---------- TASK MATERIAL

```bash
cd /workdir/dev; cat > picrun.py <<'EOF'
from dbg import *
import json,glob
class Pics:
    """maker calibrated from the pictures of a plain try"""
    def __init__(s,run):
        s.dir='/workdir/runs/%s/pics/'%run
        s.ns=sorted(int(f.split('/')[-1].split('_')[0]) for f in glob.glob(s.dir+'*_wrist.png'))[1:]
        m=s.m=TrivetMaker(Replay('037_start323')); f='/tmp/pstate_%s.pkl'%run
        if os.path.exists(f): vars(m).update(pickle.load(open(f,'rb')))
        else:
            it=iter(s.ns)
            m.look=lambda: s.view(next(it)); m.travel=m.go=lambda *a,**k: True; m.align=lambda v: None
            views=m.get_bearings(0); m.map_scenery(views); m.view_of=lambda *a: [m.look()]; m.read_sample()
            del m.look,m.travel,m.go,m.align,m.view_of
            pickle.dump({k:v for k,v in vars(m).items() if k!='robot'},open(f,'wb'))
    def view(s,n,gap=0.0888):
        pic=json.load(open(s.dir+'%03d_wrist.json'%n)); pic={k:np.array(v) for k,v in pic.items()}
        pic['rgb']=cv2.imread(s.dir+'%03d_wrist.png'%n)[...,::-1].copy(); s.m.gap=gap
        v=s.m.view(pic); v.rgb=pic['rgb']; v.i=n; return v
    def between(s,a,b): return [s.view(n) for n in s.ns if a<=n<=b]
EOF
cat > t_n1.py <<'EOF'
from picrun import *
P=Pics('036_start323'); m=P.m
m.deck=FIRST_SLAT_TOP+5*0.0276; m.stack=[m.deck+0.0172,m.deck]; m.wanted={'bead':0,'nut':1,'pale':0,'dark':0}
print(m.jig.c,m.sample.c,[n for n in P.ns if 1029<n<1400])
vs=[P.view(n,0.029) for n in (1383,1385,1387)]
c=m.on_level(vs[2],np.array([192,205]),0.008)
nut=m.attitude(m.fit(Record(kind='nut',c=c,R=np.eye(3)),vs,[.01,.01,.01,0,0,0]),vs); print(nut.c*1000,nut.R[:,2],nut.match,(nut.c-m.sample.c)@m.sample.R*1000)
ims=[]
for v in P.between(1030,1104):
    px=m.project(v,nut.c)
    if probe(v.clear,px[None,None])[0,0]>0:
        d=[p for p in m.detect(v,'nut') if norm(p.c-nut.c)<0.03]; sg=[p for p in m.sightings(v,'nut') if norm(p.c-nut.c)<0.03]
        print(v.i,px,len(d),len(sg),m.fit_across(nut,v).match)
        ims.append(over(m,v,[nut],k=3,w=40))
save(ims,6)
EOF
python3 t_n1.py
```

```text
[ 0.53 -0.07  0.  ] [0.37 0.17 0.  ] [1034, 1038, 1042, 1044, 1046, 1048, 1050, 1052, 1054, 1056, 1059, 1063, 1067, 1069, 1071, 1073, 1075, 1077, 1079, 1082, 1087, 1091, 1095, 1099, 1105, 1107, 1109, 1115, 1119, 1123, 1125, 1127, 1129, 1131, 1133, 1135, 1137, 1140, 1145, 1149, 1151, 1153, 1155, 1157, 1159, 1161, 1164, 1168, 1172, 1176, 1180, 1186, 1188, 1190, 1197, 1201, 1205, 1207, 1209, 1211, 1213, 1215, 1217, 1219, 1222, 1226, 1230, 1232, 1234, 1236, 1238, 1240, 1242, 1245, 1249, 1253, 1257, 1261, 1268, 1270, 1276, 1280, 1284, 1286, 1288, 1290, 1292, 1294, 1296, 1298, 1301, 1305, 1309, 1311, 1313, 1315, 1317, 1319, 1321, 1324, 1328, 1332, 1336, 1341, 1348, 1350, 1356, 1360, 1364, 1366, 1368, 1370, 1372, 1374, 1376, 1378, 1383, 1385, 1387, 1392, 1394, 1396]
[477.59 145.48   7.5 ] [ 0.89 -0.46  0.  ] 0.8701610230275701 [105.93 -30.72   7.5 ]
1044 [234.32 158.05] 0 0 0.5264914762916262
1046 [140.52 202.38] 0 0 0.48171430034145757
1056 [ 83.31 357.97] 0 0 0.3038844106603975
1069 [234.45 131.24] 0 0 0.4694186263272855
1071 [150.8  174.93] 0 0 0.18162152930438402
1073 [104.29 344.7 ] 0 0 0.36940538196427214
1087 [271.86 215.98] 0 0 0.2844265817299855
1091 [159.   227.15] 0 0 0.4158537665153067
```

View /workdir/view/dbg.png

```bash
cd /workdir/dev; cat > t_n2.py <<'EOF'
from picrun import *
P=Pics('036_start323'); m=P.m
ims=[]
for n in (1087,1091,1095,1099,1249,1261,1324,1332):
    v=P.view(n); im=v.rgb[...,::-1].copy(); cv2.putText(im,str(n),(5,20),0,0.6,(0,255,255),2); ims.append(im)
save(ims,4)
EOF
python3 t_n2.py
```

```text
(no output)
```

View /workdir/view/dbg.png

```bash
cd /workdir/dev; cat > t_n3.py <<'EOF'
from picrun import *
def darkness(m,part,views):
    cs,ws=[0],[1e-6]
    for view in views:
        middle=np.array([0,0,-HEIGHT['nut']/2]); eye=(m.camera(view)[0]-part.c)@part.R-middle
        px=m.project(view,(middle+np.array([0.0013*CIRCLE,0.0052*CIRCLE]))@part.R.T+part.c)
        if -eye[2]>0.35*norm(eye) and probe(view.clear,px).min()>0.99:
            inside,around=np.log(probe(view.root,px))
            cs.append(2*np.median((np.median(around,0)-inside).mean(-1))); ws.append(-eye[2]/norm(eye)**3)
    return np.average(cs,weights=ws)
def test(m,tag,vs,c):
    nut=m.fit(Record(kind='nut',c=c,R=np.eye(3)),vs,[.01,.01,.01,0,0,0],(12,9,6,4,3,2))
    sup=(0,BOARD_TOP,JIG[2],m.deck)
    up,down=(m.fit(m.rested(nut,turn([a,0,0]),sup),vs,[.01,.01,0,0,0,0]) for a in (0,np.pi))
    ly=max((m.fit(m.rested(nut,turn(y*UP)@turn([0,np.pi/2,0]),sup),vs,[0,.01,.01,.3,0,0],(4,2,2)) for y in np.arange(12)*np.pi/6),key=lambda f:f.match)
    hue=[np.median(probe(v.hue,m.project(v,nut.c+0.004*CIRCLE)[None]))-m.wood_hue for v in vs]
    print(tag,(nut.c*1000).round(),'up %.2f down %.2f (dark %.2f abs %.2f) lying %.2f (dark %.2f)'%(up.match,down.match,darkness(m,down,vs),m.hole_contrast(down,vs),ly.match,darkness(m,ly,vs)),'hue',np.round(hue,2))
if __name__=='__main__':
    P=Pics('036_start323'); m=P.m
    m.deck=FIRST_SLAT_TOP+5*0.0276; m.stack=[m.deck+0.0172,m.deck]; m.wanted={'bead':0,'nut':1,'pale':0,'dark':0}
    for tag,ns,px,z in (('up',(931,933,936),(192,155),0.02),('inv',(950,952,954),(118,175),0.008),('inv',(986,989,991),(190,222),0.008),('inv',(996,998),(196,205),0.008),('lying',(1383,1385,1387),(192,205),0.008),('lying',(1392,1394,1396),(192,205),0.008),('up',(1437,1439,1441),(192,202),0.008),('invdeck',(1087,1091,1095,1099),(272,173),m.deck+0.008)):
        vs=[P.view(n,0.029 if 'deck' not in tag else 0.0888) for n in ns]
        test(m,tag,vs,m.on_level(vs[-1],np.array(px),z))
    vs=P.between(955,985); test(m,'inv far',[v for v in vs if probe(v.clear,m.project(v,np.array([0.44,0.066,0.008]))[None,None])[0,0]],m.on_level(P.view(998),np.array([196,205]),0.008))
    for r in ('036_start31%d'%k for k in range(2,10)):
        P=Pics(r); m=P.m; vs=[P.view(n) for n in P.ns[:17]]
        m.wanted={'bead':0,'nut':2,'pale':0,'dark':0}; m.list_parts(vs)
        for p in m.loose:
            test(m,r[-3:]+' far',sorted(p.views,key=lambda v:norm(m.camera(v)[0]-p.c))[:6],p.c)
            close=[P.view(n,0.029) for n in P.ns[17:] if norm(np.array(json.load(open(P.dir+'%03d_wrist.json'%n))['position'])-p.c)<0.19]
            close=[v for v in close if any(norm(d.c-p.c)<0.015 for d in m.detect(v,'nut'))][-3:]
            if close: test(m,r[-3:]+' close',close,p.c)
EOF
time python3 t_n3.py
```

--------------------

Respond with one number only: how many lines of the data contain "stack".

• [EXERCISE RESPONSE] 2